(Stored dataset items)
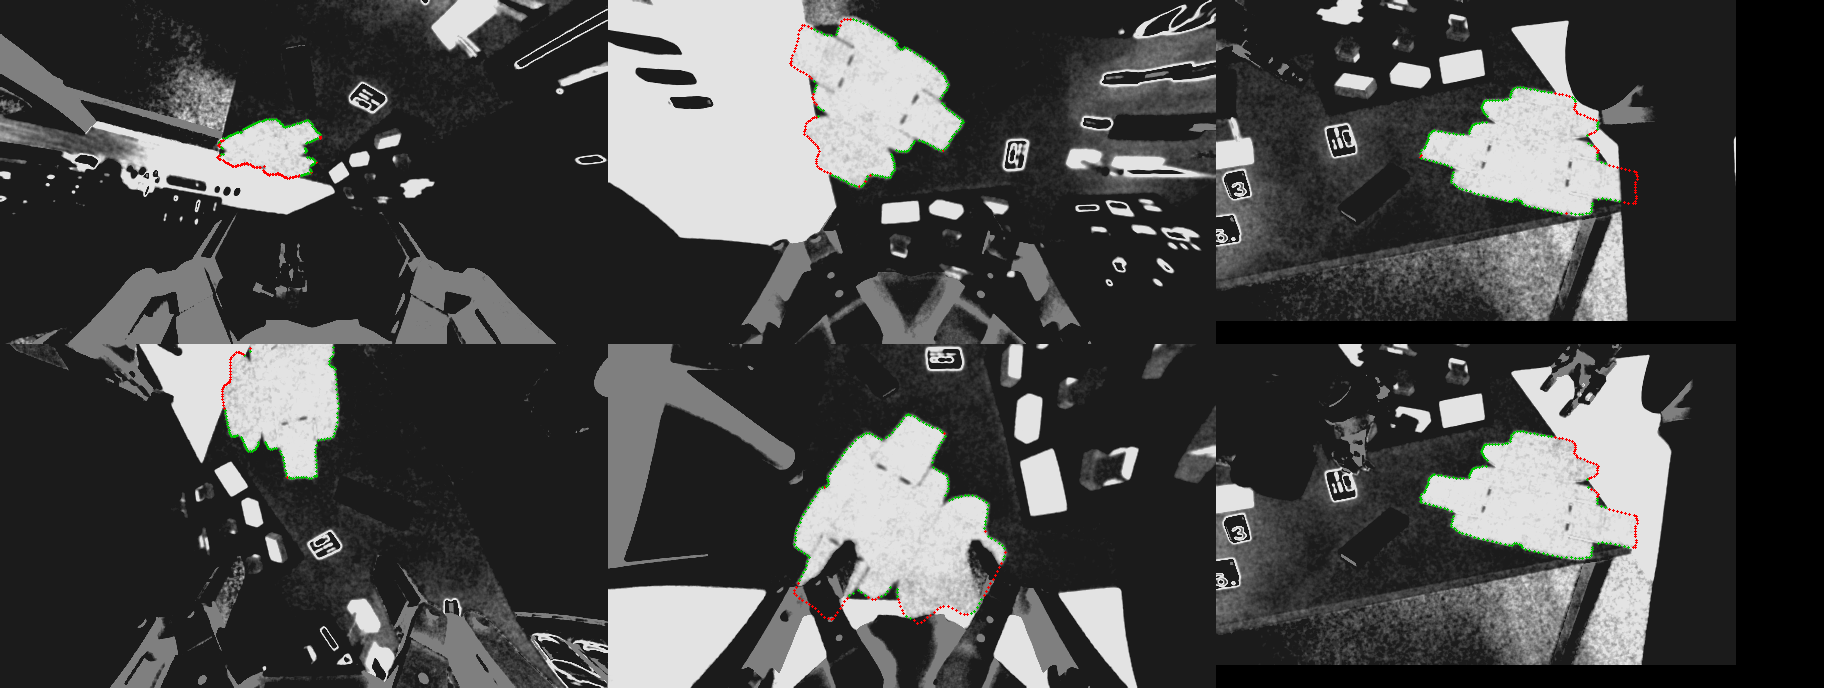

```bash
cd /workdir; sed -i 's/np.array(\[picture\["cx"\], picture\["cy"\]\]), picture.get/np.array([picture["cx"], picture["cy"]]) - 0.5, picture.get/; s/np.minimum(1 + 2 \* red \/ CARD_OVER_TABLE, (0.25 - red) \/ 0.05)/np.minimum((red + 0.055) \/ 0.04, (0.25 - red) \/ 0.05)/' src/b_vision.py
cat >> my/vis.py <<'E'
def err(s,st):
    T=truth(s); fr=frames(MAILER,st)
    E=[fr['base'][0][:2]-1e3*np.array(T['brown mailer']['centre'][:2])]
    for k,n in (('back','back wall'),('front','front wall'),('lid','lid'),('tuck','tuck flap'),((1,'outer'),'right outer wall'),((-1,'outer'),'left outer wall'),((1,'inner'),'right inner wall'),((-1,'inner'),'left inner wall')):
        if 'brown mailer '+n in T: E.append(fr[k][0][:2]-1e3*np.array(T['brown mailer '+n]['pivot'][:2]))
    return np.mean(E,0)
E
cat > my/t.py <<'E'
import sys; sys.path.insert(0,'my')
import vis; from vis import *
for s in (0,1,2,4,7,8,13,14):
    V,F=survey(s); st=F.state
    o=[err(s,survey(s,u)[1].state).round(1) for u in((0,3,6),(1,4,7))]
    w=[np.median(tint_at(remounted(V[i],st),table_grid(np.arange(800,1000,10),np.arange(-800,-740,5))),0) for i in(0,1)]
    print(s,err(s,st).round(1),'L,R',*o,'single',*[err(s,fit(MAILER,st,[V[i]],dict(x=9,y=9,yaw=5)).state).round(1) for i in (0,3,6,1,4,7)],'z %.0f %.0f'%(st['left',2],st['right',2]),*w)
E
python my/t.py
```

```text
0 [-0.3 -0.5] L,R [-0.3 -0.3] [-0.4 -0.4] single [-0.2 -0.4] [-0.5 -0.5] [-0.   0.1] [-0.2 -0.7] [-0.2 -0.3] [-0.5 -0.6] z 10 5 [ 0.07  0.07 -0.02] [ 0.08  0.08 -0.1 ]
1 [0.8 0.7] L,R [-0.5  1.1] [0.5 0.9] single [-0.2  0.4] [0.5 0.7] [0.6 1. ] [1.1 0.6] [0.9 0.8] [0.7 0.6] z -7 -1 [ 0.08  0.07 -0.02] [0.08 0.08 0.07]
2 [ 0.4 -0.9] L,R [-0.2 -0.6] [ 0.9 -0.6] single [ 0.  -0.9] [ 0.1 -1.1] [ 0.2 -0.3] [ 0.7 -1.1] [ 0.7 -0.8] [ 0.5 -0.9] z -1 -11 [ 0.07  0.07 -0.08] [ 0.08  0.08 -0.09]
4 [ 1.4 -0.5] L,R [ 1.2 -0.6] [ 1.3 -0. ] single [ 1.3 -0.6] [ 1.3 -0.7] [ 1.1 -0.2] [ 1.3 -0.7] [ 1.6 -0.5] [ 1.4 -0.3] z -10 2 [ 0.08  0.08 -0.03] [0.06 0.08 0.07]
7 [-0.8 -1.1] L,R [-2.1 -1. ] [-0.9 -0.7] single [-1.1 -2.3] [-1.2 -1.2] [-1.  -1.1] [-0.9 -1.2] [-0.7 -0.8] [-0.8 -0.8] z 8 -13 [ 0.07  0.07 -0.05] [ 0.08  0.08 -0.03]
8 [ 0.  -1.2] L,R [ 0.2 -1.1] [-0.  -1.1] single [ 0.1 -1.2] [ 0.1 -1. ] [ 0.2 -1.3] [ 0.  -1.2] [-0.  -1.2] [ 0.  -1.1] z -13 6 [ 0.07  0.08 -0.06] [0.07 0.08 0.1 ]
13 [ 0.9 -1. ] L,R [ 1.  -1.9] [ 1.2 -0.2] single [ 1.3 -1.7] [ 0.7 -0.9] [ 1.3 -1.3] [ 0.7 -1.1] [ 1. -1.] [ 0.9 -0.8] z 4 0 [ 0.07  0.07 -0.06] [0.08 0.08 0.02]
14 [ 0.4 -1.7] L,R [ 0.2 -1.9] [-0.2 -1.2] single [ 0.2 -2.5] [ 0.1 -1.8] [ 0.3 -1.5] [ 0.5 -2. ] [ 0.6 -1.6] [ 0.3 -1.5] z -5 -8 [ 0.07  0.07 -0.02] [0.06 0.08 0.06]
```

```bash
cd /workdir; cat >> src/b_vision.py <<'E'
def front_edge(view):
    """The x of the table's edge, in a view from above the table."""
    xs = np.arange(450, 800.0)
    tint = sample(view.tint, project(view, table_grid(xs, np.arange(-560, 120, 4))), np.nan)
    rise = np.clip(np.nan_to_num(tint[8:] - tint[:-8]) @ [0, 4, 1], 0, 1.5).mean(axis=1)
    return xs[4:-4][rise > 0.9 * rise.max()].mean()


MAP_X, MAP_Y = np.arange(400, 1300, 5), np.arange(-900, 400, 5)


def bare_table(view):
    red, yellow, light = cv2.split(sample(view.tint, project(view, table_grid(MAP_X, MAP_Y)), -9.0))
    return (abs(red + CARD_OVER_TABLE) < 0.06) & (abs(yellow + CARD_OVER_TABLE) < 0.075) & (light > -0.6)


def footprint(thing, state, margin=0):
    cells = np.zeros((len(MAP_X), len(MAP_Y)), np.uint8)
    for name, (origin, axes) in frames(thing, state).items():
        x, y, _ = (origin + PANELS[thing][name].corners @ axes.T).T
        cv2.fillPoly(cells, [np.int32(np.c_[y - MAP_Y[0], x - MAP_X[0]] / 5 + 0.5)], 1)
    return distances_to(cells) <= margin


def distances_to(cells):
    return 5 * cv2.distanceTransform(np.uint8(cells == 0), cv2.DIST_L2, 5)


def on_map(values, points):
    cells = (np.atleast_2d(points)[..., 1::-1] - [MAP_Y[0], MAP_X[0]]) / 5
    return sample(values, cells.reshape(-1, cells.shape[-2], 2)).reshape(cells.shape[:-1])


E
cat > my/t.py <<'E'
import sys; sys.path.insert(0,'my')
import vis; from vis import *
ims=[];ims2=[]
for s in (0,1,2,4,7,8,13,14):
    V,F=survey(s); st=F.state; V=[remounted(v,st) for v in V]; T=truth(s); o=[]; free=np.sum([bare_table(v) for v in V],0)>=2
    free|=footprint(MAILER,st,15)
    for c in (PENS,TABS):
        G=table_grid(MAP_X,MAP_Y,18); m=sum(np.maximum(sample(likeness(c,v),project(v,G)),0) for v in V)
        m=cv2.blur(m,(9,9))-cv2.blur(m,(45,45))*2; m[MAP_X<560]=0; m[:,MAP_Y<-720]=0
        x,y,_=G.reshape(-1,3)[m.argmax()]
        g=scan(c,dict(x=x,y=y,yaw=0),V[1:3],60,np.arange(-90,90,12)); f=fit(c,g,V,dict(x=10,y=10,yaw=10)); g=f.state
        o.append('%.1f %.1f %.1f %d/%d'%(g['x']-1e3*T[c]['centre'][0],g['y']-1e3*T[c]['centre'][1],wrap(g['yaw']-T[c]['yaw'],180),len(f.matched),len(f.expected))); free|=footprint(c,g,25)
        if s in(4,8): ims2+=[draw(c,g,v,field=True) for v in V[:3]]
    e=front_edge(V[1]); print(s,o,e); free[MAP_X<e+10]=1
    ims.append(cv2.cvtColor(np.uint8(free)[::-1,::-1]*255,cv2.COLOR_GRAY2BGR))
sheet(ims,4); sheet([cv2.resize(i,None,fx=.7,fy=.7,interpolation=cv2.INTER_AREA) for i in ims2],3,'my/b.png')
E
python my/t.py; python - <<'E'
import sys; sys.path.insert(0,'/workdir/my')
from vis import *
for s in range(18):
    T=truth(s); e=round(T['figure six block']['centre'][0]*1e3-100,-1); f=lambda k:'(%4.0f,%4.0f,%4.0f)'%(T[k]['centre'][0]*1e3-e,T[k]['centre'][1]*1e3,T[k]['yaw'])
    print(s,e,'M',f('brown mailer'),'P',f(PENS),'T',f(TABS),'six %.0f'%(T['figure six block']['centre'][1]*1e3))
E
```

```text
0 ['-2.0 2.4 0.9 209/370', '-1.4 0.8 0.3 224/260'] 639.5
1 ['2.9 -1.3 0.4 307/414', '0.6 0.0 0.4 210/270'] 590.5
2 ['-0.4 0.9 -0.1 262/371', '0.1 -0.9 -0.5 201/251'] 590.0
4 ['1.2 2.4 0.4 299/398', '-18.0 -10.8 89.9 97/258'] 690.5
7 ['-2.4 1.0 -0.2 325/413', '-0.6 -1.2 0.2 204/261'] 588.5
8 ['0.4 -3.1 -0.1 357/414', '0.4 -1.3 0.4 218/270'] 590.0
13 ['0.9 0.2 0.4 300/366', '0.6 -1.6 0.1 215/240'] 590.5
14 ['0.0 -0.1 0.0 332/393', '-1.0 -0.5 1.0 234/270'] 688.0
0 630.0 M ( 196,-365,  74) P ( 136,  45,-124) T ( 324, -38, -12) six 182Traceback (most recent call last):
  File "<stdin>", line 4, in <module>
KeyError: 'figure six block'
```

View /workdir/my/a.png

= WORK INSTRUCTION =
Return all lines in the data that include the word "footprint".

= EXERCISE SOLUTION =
def footprint(thing, state, margin=0):
    free|=footprint(MAILER,st,15)
        o.append('%.1f %.1f %.1f %d/%d'%(g['x']-1e3*T[c]['centre'][0],g['y']-1e3*T[c]['centre'][1],wrap(g['yaw']-T[c]['yaw'],180),len(f.matched),len(f.expected))); free|=footprint(c,g,25)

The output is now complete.